Приняв душ и переодевшись, я пошла к особняку. На веранде уже никого не было, Глак с итальянцем ушли, оставив на садовых качелях пустые кофейные чашки. На лестничной площадке между первым и вторым этажом возле окна стояла деревянная стремянка, а на ее верхней ступени – Ардак. Похоже, он чинил карниз; на плечах у него, точно агнец на заклание, лежала бархатная ткань. С раздернутыми портьерами зал выглядел каким-то разоренным.
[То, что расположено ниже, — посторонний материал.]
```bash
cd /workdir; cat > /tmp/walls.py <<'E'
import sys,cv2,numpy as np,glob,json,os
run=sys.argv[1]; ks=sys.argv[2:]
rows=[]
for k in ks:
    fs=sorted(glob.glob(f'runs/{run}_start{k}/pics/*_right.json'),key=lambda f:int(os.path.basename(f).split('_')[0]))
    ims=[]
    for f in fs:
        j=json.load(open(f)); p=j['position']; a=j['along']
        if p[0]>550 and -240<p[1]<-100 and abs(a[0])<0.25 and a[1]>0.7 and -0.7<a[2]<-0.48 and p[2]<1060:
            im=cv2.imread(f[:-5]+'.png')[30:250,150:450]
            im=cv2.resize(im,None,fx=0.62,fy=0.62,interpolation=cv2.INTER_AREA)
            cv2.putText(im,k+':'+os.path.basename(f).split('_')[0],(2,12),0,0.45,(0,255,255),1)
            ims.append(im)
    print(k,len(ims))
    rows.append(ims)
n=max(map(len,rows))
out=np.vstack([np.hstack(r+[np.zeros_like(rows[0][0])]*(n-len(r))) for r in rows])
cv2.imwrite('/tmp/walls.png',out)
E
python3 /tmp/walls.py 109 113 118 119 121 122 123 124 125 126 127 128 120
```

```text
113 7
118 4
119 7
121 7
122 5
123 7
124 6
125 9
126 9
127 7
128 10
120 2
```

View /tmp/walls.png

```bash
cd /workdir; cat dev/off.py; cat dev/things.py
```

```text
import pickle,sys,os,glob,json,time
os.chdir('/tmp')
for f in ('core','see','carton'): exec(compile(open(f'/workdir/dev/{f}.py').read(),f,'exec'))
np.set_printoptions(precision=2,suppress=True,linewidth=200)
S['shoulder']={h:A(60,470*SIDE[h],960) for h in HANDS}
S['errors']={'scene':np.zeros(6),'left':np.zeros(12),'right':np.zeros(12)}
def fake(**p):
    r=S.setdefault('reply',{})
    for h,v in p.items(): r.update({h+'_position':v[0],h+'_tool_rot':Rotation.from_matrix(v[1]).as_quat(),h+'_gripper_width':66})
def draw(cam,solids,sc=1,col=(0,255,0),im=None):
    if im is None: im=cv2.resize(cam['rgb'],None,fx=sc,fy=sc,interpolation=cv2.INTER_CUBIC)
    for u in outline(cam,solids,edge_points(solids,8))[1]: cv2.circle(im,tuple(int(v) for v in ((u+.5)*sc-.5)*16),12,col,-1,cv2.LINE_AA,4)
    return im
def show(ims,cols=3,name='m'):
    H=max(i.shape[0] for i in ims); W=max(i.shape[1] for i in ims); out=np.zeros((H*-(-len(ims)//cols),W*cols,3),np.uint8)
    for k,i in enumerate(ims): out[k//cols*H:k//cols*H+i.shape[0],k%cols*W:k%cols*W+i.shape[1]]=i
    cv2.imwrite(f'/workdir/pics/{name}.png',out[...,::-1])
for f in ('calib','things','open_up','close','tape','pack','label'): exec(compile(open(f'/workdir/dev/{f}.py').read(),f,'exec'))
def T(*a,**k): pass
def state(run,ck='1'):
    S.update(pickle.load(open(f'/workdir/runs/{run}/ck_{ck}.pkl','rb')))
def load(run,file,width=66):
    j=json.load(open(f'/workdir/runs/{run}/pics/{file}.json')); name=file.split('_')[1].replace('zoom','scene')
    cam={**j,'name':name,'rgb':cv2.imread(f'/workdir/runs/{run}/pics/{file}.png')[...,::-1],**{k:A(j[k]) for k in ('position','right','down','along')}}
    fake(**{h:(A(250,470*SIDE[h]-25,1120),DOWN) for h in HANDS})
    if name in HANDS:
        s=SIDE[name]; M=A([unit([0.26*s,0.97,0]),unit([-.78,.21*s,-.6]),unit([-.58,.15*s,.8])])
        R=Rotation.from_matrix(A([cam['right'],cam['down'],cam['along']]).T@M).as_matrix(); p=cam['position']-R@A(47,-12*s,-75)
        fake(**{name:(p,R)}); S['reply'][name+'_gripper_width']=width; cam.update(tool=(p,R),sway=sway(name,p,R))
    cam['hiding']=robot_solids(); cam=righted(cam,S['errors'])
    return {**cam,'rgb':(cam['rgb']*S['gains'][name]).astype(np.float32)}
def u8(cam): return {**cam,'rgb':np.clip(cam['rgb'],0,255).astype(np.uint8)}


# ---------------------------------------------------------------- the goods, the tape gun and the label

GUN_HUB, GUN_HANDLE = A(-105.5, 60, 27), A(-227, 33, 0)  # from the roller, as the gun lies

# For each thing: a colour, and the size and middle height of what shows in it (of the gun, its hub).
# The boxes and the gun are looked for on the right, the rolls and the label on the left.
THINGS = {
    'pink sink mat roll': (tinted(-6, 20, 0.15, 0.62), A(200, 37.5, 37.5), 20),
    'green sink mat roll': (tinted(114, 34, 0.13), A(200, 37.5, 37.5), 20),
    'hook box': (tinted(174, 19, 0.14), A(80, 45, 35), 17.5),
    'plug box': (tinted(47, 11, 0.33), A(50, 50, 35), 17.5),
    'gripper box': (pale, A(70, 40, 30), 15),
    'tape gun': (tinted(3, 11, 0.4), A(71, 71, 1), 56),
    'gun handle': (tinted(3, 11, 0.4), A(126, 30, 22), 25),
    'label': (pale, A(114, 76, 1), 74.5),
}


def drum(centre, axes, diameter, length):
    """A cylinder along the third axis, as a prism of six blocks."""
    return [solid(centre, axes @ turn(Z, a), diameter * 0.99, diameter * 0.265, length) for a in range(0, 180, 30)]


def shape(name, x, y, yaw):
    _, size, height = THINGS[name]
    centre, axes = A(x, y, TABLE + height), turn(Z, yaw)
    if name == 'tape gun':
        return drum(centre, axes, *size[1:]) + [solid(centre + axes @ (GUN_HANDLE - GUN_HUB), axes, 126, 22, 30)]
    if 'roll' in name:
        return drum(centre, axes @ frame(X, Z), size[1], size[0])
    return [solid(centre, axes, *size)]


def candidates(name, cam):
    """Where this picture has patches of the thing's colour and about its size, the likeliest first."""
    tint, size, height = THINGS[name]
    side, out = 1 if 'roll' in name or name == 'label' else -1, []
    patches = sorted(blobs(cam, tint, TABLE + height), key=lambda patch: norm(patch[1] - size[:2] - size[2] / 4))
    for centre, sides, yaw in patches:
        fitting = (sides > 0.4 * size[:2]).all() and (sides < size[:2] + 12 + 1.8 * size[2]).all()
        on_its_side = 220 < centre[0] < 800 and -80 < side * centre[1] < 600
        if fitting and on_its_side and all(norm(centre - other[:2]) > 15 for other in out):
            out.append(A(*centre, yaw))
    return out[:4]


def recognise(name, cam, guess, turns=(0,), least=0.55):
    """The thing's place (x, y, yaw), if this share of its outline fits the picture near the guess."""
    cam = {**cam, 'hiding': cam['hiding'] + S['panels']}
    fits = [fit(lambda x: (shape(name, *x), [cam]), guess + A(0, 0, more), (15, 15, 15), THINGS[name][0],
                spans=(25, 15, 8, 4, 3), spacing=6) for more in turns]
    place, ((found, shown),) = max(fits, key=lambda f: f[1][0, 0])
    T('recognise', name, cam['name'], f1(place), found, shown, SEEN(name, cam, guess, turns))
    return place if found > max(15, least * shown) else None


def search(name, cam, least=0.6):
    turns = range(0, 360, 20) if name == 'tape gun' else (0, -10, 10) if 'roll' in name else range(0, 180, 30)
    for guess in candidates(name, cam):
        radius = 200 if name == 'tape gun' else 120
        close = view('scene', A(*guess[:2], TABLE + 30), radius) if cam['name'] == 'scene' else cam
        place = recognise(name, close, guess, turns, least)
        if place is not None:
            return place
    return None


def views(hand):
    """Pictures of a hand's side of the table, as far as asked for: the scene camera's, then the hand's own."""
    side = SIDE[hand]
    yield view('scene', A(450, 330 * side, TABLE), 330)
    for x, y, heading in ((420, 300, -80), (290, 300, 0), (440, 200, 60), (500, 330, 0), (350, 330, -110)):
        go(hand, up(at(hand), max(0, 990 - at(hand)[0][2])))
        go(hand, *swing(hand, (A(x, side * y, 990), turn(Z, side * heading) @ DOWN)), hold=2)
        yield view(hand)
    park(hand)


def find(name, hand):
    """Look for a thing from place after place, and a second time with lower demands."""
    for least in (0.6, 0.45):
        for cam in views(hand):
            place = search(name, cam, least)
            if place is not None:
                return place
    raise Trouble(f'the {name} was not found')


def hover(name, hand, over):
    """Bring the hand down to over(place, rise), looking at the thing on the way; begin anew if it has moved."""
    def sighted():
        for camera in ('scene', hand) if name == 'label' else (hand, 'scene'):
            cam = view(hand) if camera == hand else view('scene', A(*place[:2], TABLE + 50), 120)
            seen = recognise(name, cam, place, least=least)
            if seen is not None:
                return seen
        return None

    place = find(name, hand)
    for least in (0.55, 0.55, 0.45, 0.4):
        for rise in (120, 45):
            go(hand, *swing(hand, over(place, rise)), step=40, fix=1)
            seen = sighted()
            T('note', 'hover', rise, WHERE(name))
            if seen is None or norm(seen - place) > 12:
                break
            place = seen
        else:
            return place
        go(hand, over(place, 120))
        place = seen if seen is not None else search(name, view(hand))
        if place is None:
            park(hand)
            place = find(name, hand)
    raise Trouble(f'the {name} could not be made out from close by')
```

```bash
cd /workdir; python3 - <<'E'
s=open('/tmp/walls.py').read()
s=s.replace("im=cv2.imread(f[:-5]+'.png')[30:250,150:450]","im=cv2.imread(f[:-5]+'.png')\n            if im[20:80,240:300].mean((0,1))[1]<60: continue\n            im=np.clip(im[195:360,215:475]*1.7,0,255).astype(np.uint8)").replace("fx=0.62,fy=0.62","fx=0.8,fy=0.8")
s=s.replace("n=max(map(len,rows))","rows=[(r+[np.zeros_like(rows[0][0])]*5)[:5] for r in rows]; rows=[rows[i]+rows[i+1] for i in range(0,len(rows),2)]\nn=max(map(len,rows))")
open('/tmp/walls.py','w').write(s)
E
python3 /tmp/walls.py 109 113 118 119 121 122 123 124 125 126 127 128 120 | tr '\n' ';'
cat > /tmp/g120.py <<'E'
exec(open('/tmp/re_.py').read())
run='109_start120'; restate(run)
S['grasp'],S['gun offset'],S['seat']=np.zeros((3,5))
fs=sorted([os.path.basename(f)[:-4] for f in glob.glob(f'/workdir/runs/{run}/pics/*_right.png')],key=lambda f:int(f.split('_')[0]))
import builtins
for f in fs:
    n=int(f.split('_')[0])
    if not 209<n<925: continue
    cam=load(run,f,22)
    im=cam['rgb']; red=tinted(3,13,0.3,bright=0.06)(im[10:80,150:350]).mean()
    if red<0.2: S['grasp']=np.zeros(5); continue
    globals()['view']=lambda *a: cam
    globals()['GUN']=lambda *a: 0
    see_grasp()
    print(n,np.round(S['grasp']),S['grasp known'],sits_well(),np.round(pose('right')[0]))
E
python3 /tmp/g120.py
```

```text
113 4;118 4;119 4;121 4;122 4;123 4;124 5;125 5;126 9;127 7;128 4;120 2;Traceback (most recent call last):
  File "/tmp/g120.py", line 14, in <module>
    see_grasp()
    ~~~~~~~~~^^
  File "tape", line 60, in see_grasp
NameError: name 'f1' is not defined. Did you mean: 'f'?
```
Дневной свет выхватывал комья пыли. Перила были сплошь в отпечатках пальцев.
Когда я проходила мимо, Ардак прервал свои труды и воззрился на меня сверху вниз.
– Что здесь произошло? – спросила я, особенно не рассчитывая, что он поймет.
– Пт-ш! – Он изобразил, как что-то разбивается, и указал на верхний переплет окна, где стояло новое стекло с еще не высохшей замазкой.
– Хорошо, что вы у нас на все руки мастер, – сказала я.
Он рассеянно кивнул.
За нашим обычным столом в одиночестве завтракала Маккинни. Из-за давних проблем с пищеварением она внимательно следила за питанием и нередко засиживалась над тарелкой мюсли после закрытия кухни. Мы всегда могли рассчитывать, что она займет нам места. Все знали, что дальний конец длинного стола у окна принадлежит нам; оттуда открывался лучший вид. Если наше место занимали другие, Тиф и Кью сурово велели им убираться. Порой мы были ничем не лучше школьных хулиганов, но за годы жизни в Портмантле мы привыкли оберегать свои удобства.
– Кто разбил окно? – спросила я с порога.
Маккинни махнула рукой вглубь столовой:
– Он пытался убить мотылька. Якобы.
В конце линии раздачи стоял Фуллертон, в фартуке и резиновых перчатках, стряхивая объедки с тарелок в мусорное ведро.
– За это он все утро помогает Эндеру по хозяйству.
Старик сновал между столами, собирая грязную посуду, и было видно, что помощнику он не рад.
Я села рядом с Мак.
– Вот чем был нанесен урон, если тебе интересно, – сказала она, придвигая ко мне тусклый медный жетон с прорезью посередине. – Ардак в саду нашел. А мотылька, кстати, никто не видел. Возможно, его стерло в порошок. – Она не отрывала взгляда от Фуллертона, который, к вящему негодованию Эндера, складывал тарелки одна в другую, перемазывая их снизу яичницей и суджуком[10]. – Наверное, тебе стоит с ним поговорить. Меня он не больно жалует.
Я убрала жетон в карман юбки.
– К тебе еще надо привыкнуть.
Мак поникла, ложка с молоком задрожала у нее в руке.
– Одно я тебе скажу точно. С его приездом я стала гораздо чаще думать о дочках. Конечно, они уже взрослые. И все же… Мне трудно на него смотреть. Как он стоит, как двигается. С ним я чувствую себя старой.
– Мы и правда старые, – сказала я.
– Ой, я тебя умоляю. Я обогнала тебя на пару десятков лет. – Мак ткнула ложкой в мюсли. – Ты только подумай. Если вчерашний школьник настолько выгорел, что его сюда отправили, на что же надеяться нам?
– У каждого свои трудности.
– Может, и так. Но я в тупике. И вообще я уже давно забыла, в чем смысл.
– Смысл чего?
– Вот этого. Жизни здесь. – Она собиралась что-то прибавить, но тут с тележки Эндера с грохотом посыпались тарелки. Старик стоял посреди зала, разглядывая осколки, будто случившееся противоречило законам физики.
Фуллертон кинулся на подмогу:
– Давайте я. – Он присел на корточки. – У вас есть веник?
– Уходите! – сказал Эндер. – Это не ваша работа. Я сам подмести.
– Да мне не трудно. Чесслово.
– Çik! Git burdan![11]
Повисло долгое молчание.
Фуллертон встал, сорвал с рук перчатки и выпутался из фартука. С саркастическим поклоном протянул все это старику. Потом, заметив меня, с обиженно-извиняющимся видом побрел к нашему столику.